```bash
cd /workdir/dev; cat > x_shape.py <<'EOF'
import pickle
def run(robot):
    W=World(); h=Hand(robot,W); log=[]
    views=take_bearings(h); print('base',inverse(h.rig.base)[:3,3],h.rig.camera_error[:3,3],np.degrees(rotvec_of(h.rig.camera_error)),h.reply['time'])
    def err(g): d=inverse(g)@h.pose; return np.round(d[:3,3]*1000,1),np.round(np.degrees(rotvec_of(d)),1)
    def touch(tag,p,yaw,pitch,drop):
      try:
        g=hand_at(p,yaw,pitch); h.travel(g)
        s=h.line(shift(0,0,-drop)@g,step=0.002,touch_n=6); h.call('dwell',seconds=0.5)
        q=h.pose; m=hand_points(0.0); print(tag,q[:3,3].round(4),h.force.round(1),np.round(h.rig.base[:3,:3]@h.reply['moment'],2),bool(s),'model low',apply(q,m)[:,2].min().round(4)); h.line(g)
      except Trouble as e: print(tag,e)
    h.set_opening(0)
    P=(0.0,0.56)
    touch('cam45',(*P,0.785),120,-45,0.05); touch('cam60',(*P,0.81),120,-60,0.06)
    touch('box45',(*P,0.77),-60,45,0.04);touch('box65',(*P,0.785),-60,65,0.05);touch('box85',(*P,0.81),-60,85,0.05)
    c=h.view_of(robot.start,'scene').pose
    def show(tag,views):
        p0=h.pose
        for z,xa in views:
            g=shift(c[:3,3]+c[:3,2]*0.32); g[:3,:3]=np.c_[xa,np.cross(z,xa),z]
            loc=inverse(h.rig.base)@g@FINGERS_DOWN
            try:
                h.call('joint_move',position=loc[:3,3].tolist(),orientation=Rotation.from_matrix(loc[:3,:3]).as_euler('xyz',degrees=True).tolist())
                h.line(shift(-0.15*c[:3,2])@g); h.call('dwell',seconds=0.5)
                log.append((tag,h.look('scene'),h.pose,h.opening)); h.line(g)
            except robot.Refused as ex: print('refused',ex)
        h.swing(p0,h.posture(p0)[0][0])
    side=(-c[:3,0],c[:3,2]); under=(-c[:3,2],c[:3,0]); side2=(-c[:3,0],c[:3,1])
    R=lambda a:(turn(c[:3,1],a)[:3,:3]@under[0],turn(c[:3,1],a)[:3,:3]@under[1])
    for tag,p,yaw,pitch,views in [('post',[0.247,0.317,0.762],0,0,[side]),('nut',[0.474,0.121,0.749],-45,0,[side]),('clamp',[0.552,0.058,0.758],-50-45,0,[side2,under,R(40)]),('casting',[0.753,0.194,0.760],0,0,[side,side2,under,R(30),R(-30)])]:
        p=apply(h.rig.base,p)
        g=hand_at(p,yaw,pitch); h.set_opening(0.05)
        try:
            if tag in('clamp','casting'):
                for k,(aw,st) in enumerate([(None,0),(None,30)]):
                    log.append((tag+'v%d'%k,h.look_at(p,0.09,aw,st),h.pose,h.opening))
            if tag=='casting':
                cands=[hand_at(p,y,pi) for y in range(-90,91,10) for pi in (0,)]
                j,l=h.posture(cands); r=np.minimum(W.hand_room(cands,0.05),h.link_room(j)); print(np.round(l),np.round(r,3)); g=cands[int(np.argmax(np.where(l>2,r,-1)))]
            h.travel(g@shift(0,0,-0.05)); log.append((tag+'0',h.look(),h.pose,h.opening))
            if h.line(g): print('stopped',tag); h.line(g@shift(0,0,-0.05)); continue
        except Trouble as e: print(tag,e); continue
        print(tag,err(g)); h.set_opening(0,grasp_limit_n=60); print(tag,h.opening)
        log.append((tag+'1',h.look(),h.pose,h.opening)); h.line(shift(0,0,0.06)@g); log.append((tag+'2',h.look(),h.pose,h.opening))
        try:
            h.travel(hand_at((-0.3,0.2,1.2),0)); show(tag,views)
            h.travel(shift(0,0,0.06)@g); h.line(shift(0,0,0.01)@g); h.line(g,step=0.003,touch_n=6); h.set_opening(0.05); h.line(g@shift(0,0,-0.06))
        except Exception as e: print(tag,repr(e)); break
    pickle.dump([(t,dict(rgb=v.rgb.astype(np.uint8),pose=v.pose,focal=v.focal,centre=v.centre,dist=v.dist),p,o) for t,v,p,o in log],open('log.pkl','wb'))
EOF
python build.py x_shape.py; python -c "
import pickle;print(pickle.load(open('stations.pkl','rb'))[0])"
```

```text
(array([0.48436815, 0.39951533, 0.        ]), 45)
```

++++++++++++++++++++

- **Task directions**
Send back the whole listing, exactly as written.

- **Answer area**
```bash
cd /workdir/dev; cat > x_shape.py <<'EOF'
import pickle
def run(robot):
    W=World(); h=Hand(robot,W); log=[]
    views=take_bearings(h); print('base',inverse(h.rig.base)[:3,3],h.rig.camera_error[:3,3],np.degrees(rotvec_of(h.rig.camera_error)),h.reply['time'])
    def err(g): d=inverse(g)@h.pose; return np.round(d[:3,3]*1000,1),np.round(np.degrees(rotvec_of(d)),1)
    def touch(tag,p,yaw,pitch,drop):
      try:
        g=hand_at(p,yaw,pitch); h.travel(g)
        s=h.line(shift(0,0,-drop)@g,step=0.002,touch_n=6); h.call('dwell',seconds=0.5)
        q=h.pose; m=hand_points(0.0); print(tag,q[:3,3].round(4),h.force.round(1),np.round(h.rig.base[:3,:3]@h.reply['moment'],2),bool(s),'model low',apply(q,m)[:,2].min().round(4)); h.line(g)
      except Trouble as e: print(tag,e)
    h.set_opening(0)
    P=(0.0,0.56)
    touch('cam45',(*P,0.785),120,-45,0.05); touch('cam60',(*P,0.81),120,-60,0.06)
    touch('box45',(*P,0.77),-60,45,0.04);touch('box65',(*P,0.785),-60,65,0.05);touch('box85',(*P,0.81),-60,85,0.05)
    c=h.view_of(robot.start,'scene').pose
    def show(tag,views):
        p0=h.pose
        for z,xa in views:
            g=shift(c[:3,3]+c[:3,2]*0.32); g[:3,:3]=np.c_[xa,np.cross(z,xa),z]
            loc=inverse(h.rig.base)@g@FINGERS_DOWN
            try:
                h.call('joint_move',position=loc[:3,3].tolist(),orientation=Rotation.from_matrix(loc[:3,:3]).as_euler('xyz',degrees=True).tolist())
                h.line(shift(-0.15*c[:3,2])@g); h.call('dwell',seconds=0.5)
                log.append((tag,h.look('scene'),h.pose,h.opening)); h.line(g)
            except robot.Refused as ex: print('refused',ex)
        h.swing(p0,h.posture(p0)[0][0])
    side=(-c[:3,0],c[:3,2]); under=(-c[:3,2],c[:3,0]); side2=(-c[:3,0],c[:3,1])
    R=lambda a:(turn(c[:3,1],a)[:3,:3]@under[0],turn(c[:3,1],a)[:3,:3]@under[1])
    for tag,p,yaw,pitch,views in [('post',[0.247,0.317,0.762],0,0,[side]),('nut',[0.474,0.121,0.749],-45,0,[side]),('clamp',[0.552,0.058,0.758],-50-45,0,[side2,under,R(40)]),('casting',[0.753,0.194,0.760],0,0,[side,side2,under,R(30),R(-30)])]:
        p=apply(h.rig.base,p)
        g=hand_at(p,yaw,pitch); h.set_opening(0.05)
        try:
            if tag in('clamp','casting'):
                for k,(aw,st) in enumerate([(None,0),(None,30)]):
                    log.append((tag+'v%d'%k,h.look_at(p,0.09,aw,st),h.pose,h.opening))
            if tag=='casting':
                cands=[hand_at(p,y,pi) for y in range(-90,91,10) for pi in (0,)]
                j,l=h.posture(cands); r=np.minimum(W.hand_room(cands,0.05),h.link_room(j)); print(np.round(l),np.round(r,3)); g=cands[int(np.argmax(np.where(l>2,r,-1)))]
            h.travel(g@shift(0,0,-0.05)); log.append((tag+'0',h.look(),h.pose,h.opening))
            if h.line(g): print('stopped',tag); h.line(g@shift(0,0,-0.05)); continue
        except Trouble as e: print(tag,e); continue
        print(tag,err(g)); h.set_opening(0,grasp_limit_n=60); print(tag,h.opening)
        log.append((tag+'1',h.look(),h.pose,h.opening)); h.line(shift(0,0,0.06)@g); log.append((tag+'2',h.look(),h.pose,h.opening))
        try:
            h.travel(hand_at((-0.3,0.2,1.2),0)); show(tag,views)
            h.travel(shift(0,0,0.06)@g); h.line(shift(0,0,0.01)@g); h.line(g,step=0.003,touch_n=6); h.set_opening(0.05); h.line(g@shift(0,0,-0.06))
        except Exception as e: print(tag,repr(e)); break
    pickle.dump([(t,dict(rgb=v.rgb.astype(np.uint8),pose=v.pose,focal=v.focal,centre=v.centre,dist=v.dist),p,o) for t,v,p,o in log],open('log.pkl','wb'))
EOF
python build.py x_shape.py; python -c "
import pickle;print(pickle.load(open('stations.pkl','rb'))[0])"
```

```text
(array([0.48436815, 0.39951533, 0.        ]), 45)
```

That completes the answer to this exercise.